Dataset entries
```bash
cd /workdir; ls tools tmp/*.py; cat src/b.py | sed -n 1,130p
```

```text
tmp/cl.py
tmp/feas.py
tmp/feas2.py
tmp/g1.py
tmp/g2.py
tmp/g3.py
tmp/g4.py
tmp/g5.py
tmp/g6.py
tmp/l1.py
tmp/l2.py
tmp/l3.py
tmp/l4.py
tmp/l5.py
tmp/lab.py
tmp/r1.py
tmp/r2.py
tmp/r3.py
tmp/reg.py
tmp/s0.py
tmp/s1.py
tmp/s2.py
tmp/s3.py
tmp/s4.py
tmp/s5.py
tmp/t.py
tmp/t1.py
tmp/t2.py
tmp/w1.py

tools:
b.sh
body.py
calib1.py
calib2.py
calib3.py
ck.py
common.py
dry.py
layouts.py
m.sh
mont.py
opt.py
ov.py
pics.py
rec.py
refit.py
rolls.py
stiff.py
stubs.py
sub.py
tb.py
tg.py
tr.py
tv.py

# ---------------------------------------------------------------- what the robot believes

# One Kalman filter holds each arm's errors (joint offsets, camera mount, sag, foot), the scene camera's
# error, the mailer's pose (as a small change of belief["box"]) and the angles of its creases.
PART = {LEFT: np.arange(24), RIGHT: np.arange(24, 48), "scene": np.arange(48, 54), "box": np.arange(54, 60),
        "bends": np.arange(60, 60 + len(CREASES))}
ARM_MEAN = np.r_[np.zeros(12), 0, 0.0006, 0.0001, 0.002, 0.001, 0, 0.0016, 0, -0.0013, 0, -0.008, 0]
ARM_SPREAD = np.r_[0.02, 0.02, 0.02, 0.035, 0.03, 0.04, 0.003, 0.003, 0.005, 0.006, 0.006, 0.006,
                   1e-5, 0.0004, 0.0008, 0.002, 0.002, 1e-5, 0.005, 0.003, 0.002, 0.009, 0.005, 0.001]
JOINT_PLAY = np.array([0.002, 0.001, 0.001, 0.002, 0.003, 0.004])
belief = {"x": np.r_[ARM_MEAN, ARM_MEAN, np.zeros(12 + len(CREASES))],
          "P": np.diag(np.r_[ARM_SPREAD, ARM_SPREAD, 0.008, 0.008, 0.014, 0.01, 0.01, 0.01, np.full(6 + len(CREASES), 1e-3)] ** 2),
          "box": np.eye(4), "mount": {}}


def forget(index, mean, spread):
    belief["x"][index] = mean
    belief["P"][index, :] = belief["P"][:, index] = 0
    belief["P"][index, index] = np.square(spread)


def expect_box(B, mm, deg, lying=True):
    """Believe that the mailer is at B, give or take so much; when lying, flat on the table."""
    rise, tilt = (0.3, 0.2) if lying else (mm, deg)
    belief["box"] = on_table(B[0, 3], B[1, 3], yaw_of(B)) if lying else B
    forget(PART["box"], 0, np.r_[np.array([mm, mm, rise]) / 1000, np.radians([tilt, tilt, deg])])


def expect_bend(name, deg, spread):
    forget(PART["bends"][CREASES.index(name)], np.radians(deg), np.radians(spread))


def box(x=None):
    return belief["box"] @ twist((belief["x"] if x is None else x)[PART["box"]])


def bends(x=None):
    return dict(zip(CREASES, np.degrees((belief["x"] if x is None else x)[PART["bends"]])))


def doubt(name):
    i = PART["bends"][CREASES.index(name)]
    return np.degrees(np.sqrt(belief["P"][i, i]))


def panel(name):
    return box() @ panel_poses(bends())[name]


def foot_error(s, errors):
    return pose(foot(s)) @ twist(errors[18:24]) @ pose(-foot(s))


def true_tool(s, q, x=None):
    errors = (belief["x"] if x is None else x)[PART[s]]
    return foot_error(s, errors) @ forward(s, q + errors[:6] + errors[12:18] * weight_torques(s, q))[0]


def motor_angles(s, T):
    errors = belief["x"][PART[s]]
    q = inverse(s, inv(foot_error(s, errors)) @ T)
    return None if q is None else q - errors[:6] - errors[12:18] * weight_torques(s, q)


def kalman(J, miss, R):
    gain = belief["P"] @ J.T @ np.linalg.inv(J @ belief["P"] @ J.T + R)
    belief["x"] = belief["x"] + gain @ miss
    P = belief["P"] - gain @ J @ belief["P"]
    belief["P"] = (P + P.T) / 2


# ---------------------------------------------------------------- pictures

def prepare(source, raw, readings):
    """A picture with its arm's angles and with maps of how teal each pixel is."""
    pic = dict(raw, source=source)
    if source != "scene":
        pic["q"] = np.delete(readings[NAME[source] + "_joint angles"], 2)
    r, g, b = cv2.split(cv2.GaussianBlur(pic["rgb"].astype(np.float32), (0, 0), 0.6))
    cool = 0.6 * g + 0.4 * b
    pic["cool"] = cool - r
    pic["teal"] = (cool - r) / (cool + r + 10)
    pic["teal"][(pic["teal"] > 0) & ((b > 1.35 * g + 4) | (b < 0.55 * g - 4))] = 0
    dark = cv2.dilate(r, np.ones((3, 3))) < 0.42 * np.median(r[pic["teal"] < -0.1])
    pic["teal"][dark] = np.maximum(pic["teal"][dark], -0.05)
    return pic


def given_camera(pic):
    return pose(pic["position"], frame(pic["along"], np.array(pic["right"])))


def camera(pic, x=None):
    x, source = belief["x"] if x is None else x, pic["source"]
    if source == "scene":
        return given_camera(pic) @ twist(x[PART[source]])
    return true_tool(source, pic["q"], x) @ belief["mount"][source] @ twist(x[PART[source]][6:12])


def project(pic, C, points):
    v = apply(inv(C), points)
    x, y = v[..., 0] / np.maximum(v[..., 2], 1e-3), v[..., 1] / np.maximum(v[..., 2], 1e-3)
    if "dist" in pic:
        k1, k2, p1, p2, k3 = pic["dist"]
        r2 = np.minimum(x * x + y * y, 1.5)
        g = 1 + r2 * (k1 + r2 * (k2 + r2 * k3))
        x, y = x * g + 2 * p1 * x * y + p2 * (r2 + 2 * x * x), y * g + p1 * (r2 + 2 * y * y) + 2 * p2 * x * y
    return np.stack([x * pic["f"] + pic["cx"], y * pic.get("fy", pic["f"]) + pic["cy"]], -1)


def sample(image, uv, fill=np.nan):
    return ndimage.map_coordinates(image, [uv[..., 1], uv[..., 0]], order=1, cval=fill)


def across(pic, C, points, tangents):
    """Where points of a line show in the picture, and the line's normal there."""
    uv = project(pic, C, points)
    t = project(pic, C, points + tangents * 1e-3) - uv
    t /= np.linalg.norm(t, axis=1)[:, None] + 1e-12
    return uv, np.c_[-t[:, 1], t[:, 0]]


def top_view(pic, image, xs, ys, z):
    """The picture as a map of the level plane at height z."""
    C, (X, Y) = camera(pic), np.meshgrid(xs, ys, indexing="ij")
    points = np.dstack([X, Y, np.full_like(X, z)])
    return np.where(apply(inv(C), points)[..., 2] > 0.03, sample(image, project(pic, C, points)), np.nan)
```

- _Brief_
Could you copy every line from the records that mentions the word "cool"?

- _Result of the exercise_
    cool = 0.6 * g + 0.4 * b
    pic["cool"] = cool - r
    pic["teal"] = (cool - r) / (cool + r + 10)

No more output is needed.